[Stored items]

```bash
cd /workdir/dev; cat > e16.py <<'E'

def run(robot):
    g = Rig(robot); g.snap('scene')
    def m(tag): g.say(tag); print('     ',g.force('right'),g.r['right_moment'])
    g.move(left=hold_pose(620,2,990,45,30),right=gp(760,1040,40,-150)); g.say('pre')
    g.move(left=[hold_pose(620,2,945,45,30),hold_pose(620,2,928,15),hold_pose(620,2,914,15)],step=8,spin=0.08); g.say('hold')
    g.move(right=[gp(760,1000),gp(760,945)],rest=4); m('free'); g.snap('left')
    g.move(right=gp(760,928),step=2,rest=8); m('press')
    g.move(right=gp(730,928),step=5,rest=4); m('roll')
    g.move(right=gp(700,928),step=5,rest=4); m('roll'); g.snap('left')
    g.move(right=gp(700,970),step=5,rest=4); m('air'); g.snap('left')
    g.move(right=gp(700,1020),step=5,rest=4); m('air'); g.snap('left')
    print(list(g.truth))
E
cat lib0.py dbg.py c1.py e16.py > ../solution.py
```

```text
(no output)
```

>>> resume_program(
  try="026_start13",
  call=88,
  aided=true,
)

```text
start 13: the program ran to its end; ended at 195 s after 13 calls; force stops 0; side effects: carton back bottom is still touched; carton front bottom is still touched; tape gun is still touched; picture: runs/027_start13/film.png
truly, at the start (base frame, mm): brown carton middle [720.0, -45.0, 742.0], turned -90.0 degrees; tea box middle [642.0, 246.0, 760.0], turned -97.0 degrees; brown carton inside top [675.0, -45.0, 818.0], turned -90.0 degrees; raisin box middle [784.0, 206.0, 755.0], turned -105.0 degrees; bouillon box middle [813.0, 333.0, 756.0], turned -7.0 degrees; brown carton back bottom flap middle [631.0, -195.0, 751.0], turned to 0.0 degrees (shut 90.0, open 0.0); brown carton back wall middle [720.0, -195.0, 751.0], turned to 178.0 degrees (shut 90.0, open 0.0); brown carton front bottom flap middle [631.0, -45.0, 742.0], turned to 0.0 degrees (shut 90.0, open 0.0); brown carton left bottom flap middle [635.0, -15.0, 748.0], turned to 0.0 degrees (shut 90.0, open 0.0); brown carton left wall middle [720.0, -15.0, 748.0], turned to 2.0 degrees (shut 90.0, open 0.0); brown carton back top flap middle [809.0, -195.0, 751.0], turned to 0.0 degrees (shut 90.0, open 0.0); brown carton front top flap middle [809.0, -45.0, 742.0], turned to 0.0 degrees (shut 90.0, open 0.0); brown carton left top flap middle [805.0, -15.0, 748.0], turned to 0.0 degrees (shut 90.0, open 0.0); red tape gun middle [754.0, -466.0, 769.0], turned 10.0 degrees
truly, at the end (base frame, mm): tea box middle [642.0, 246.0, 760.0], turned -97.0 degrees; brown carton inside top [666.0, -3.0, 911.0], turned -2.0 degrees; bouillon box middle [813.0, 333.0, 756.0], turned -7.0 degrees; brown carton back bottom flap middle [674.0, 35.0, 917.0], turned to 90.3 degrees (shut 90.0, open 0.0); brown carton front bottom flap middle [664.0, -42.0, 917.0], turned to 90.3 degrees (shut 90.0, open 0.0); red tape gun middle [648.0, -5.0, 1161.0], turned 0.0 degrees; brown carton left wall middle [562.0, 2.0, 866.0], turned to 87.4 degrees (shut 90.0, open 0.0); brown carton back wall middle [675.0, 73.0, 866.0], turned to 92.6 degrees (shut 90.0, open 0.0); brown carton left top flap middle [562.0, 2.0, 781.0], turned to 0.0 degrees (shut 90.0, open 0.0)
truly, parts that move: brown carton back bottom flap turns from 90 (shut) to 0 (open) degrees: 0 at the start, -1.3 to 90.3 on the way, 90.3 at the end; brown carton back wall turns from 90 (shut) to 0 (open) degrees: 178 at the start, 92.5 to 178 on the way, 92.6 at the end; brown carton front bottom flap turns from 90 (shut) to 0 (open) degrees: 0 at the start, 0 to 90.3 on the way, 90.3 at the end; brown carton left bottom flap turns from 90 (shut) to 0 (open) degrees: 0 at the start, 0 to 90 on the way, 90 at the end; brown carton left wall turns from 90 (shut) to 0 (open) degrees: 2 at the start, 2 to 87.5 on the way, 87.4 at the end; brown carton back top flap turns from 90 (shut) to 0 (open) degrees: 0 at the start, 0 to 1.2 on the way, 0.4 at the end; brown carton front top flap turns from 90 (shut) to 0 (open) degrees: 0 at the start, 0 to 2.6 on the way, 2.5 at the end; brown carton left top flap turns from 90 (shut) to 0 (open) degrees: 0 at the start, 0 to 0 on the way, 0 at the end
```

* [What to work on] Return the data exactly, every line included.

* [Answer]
```bash
cd /workdir/dev; cat > e16.py <<'E'

def run(robot):
    g = Rig(robot); g.snap('scene')
    def m(tag): g.say(tag); print('     ',g.force('right'),g.r['right_moment'])
    g.move(left=hold_pose(620,2,990,45,30),right=gp(760,1040,40,-150)); g.say('pre')
    g.move(left=[hold_pose(620,2,945,45,30),hold_pose(620,2,928,15),hold_pose(620,2,914,15)],step=8,spin=0.08); g.say('hold')
    g.move(right=[gp(760,1000),gp(760,945)],rest=4); m('free'); g.snap('left')
    g.move(right=gp(760,928),step=2,rest=8); m('press')
    g.move(right=gp(730,928),step=5,rest=4); m('roll')
    g.move(right=gp(700,928),step=5,rest=4); m('roll'); g.snap('left')
    g.move(right=gp(700,970),step=5,rest=4); m('air'); g.snap('left')
    g.move(right=gp(700,1020),step=5,rest=4); m('air'); g.snap('left')
    print(list(g.truth))
E
cat lib0.py dbg.py c1.py e16.py > ../solution.py
```

```text
(no output)
```

>>> resume_program(
  try="026_start13",
  call=88,
  aided=true,
)

```text
start 13: the program ran to its end; ended at 195 s after 13 calls; force stops 0; side effects: carton back bottom is still touched; carton front bottom is still touched; tape gun is still touched; picture: runs/027_start13/film.png
truly, at the start (base frame, mm): brown carton middle [720.0, -45.0, 742.0], turned -90.0 degrees; tea box middle [642.0, 246.0, 760.0], turned -97.0 degrees; brown carton inside top [675.0, -45.0, 818.0], turned -90.0 degrees; raisin box middle [784.0, 206.0, 755.0], turned -105.0 degrees; bouillon box middle [813.0, 333.0, 756.0], turned -7.0 degrees; brown carton back bottom flap middle [631.0, -195.0, 751.0], turned to 0.0 degrees (shut 90.0, open 0.0); brown carton back wall middle [720.0, -195.0, 751.0], turned to 178.0 degrees (shut 90.0, open 0.0); brown carton front bottom flap middle [631.0, -45.0, 742.0], turned to 0.0 degrees (shut 90.0, open 0.0); brown carton left bottom flap middle [635.0, -15.0, 748.0], turned to 0.0 degrees (shut 90.0, open 0.0); brown carton left wall middle [720.0, -15.0, 748.0], turned to 2.0 degrees (shut 90.0, open 0.0); brown carton back top flap middle [809.0, -195.0, 751.0], turned to 0.0 degrees (shut 90.0, open 0.0); brown carton front top flap middle [809.0, -45.0, 742.0], turned to 0.0 degrees (shut 90.0, open 0.0); brown carton left top flap middle [805.0, -15.0, 748.0], turned to 0.0 degrees (shut 90.0, open 0.0); red tape gun middle [754.0, -466.0, 769.0], turned 10.0 degrees
truly, at the end (base frame, mm): tea box middle [642.0, 246.0, 760.0], turned -97.0 degrees; brown carton inside top [666.0, -3.0, 911.0], turned -2.0 degrees; bouillon box middle [813.0, 333.0, 756.0], turned -7.0 degrees; brown carton back bottom flap middle [674.0, 35.0, 917.0], turned to 90.3 degrees (shut 90.0, open 0.0); brown carton front bottom flap middle [664.0, -42.0, 917.0], turned to 90.3 degrees (shut 90.0, open 0.0); red tape gun middle [648.0, -5.0, 1161.0], turned 0.0 degrees; brown carton left wall middle [562.0, 2.0, 866.0], turned to 87.4 degrees (shut 90.0, open 0.0); brown carton back wall middle [675.0, 73.0, 866.0], turned to 92.6 degrees (shut 90.0, open 0.0); brown carton left top flap middle [562.0, 2.0, 781.0], turned to 0.0 degrees (shut 90.0, open 0.0)
truly, parts that move: brown carton back bottom flap turns from 90 (shut) to 0 (open) degrees: 0 at the start, -1.3 to 90.3 on the way, 90.3 at the end; brown carton back wall turns from 90 (shut) to 0 (open) degrees: 178 at the start, 92.5 to 178 on the way, 92.6 at the end; brown carton front bottom flap turns from 90 (shut) to 0 (open) degrees: 0 at the start, 0 to 90.3 on the way, 90.3 at the end; brown carton left bottom flap turns from 90 (shut) to 0 (open) degrees: 0 at the start, 0 to 90 on the way, 90 at the end; brown carton left wall turns from 90 (shut) to 0 (open) degrees: 2 at the start, 2 to 87.5 on the way, 87.4 at the end; brown carton back top flap turns from 90 (shut) to 0 (open) degrees: 0 at the start, 0 to 1.2 on the way, 0.4 at the end; brown carton front top flap turns from 90 (shut) to 0 (open) degrees: 0 at the start, 0 to 2.6 on the way, 2.5 at the end; brown carton left top flap turns from 90 (shut) to 0 (open) degrees: 0 at the start, 0 to 0 on the way, 0 at the end
```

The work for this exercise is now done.